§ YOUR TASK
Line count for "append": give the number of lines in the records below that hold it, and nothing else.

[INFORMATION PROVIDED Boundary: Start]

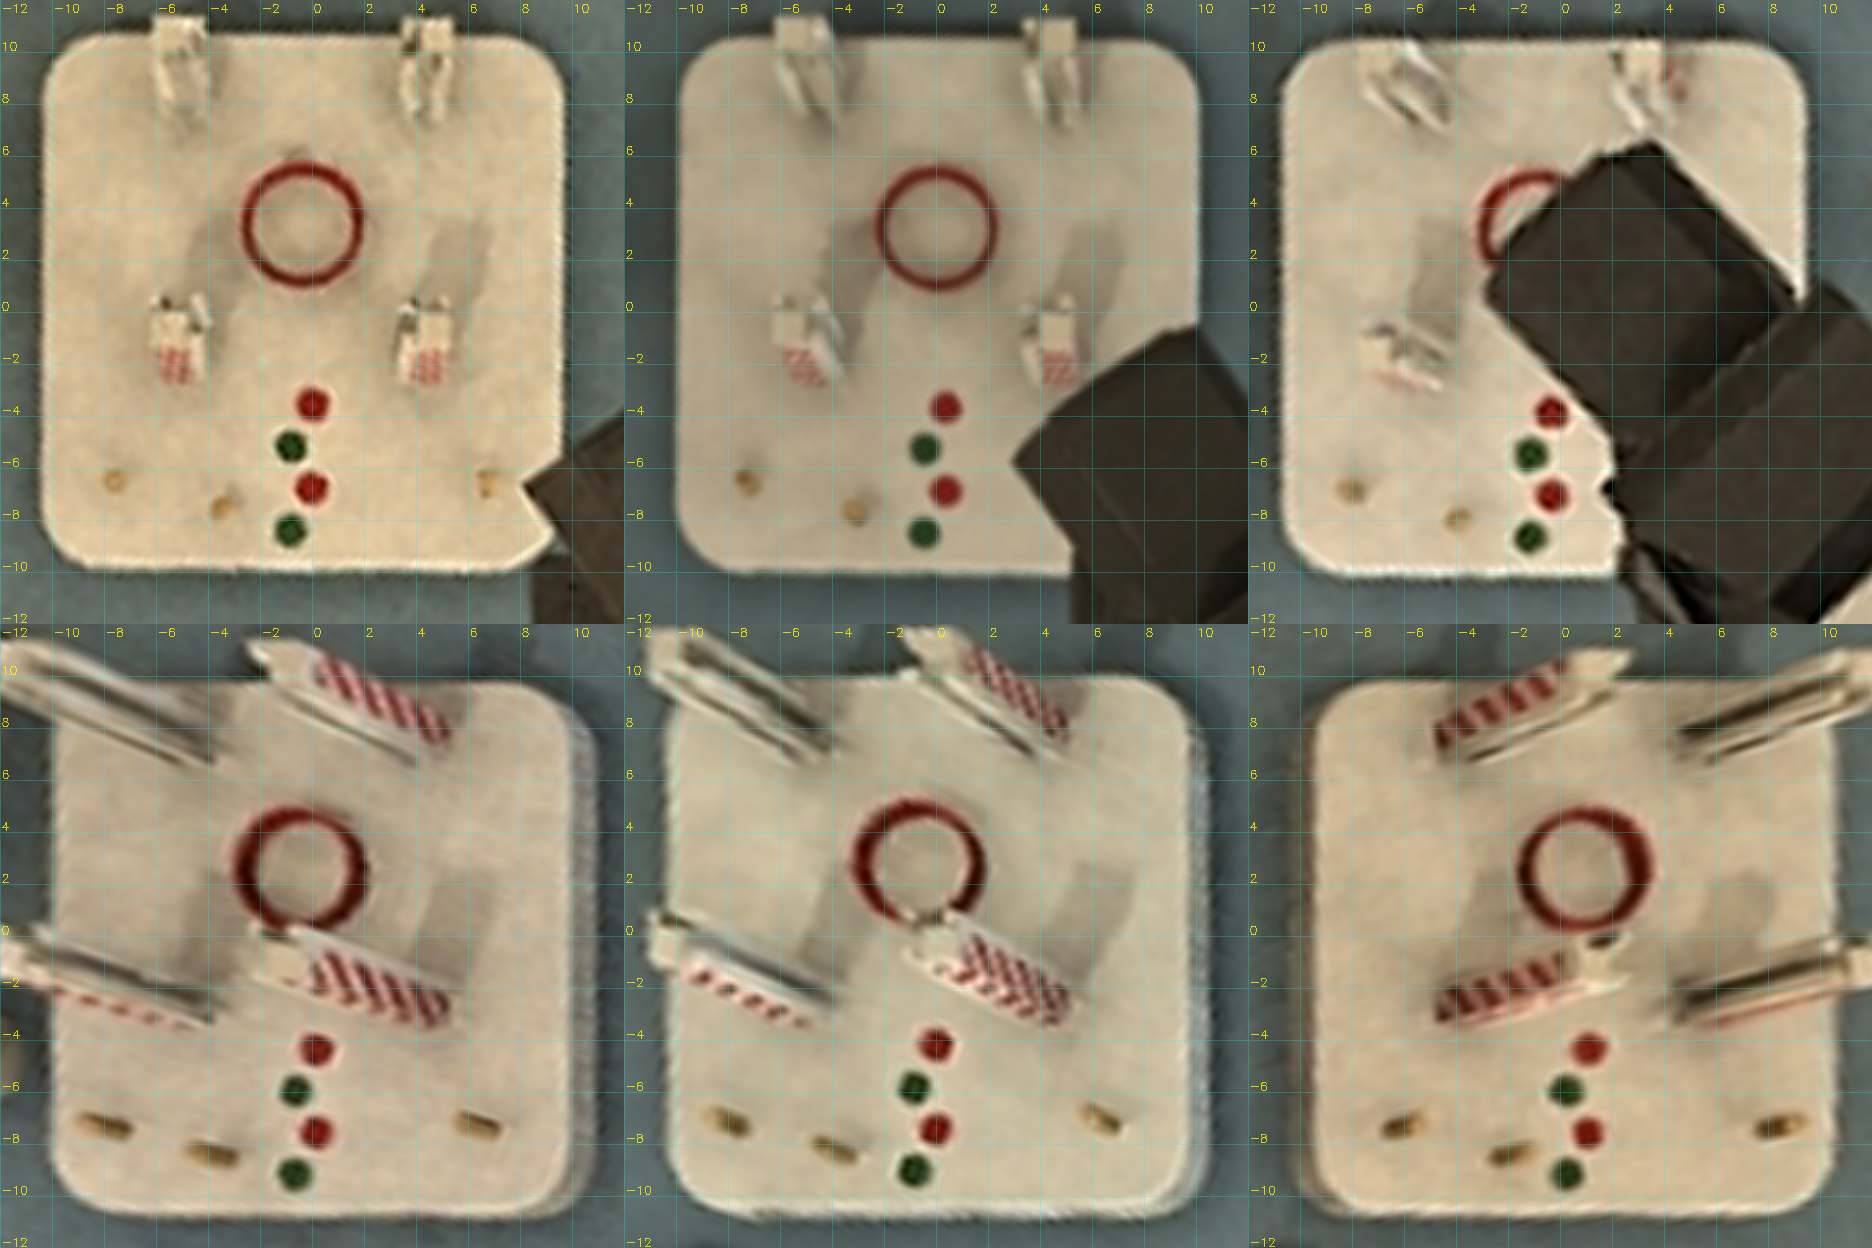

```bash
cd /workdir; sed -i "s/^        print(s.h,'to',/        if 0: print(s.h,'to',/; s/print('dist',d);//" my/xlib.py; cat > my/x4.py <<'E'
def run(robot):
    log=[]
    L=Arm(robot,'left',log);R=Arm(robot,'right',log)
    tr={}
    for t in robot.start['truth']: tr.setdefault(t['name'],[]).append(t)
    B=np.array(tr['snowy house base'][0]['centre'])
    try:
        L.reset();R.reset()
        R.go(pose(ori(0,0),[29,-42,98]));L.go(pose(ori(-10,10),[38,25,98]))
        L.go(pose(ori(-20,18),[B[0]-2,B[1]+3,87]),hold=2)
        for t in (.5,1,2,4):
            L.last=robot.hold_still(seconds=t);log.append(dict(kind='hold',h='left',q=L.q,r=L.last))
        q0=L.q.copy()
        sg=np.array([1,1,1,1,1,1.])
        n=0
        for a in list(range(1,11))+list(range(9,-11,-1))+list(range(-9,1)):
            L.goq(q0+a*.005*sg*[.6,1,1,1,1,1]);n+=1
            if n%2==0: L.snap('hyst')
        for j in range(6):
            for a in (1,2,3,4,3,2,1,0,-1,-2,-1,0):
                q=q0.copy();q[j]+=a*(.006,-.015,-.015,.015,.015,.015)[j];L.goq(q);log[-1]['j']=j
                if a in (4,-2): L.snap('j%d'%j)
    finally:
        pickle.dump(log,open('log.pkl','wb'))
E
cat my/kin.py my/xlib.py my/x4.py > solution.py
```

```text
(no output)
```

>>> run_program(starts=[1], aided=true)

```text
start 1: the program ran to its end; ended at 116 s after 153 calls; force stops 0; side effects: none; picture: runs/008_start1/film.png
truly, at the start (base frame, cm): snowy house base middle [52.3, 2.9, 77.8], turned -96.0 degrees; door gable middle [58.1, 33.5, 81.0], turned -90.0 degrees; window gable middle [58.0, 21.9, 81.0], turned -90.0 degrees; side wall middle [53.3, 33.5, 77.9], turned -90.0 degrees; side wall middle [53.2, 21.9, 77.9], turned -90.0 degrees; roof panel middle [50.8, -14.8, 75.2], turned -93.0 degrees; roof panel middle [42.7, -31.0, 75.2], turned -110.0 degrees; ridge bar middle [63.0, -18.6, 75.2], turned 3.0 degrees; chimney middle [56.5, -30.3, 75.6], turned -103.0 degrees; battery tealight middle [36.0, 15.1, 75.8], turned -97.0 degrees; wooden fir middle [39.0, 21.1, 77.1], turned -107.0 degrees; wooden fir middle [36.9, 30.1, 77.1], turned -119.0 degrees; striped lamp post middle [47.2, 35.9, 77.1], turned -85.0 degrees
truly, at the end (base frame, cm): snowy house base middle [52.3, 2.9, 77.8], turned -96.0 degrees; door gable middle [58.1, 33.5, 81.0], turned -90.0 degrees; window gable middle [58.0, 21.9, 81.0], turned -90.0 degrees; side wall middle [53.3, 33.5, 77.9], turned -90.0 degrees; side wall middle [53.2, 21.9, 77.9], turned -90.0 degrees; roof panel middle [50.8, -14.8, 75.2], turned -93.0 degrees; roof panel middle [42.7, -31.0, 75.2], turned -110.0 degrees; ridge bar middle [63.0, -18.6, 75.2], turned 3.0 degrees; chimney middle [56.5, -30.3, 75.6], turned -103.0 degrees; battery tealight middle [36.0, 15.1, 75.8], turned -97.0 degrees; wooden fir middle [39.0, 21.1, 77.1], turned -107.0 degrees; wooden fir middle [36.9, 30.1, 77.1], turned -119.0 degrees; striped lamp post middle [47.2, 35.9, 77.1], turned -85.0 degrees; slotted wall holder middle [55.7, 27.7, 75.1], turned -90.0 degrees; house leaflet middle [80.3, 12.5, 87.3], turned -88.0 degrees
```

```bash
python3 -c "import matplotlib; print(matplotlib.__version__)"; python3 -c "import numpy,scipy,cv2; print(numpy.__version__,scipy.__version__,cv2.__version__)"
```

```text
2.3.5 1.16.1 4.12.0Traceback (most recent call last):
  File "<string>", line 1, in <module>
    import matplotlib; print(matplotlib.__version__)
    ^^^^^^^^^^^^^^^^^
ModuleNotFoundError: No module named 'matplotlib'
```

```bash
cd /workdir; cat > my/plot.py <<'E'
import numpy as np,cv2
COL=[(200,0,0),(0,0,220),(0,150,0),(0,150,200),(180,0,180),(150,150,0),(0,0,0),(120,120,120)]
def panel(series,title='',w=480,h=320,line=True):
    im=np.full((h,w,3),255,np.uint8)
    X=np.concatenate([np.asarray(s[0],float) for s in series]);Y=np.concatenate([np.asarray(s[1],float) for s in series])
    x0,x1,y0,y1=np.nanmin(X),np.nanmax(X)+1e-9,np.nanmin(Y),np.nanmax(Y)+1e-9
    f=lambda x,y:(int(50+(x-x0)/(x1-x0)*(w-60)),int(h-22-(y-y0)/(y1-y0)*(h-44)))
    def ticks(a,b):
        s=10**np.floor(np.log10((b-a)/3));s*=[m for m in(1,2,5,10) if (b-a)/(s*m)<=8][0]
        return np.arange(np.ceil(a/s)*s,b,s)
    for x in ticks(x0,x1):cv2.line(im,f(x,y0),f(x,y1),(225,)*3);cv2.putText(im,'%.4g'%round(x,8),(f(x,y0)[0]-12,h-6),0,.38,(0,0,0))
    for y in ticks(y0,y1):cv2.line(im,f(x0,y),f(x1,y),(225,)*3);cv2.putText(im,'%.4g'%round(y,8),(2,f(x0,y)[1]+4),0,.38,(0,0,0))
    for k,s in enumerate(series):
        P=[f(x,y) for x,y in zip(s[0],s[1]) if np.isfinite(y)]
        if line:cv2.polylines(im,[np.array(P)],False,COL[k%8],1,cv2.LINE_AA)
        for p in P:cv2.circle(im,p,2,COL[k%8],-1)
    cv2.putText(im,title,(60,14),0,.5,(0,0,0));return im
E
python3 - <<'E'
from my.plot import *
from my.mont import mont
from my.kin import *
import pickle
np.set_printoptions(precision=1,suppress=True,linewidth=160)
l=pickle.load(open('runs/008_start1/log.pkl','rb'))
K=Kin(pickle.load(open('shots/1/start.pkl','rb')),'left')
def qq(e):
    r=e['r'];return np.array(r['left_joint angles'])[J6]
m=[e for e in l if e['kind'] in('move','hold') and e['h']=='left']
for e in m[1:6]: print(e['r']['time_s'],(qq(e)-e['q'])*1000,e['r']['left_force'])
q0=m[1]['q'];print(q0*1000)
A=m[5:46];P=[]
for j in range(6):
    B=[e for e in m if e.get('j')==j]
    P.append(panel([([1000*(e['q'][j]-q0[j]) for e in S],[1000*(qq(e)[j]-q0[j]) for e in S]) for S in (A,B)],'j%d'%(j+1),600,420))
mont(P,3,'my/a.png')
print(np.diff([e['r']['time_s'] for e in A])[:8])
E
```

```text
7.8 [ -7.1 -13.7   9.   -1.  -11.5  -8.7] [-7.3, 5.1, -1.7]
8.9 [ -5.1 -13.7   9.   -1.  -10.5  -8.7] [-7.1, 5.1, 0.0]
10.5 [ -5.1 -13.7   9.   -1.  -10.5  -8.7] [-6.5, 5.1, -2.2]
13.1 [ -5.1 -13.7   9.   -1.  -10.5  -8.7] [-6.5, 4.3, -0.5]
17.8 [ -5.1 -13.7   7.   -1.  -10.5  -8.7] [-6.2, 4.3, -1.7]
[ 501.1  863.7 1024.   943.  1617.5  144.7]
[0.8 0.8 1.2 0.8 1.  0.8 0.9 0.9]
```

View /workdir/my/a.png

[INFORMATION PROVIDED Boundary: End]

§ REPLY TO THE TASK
3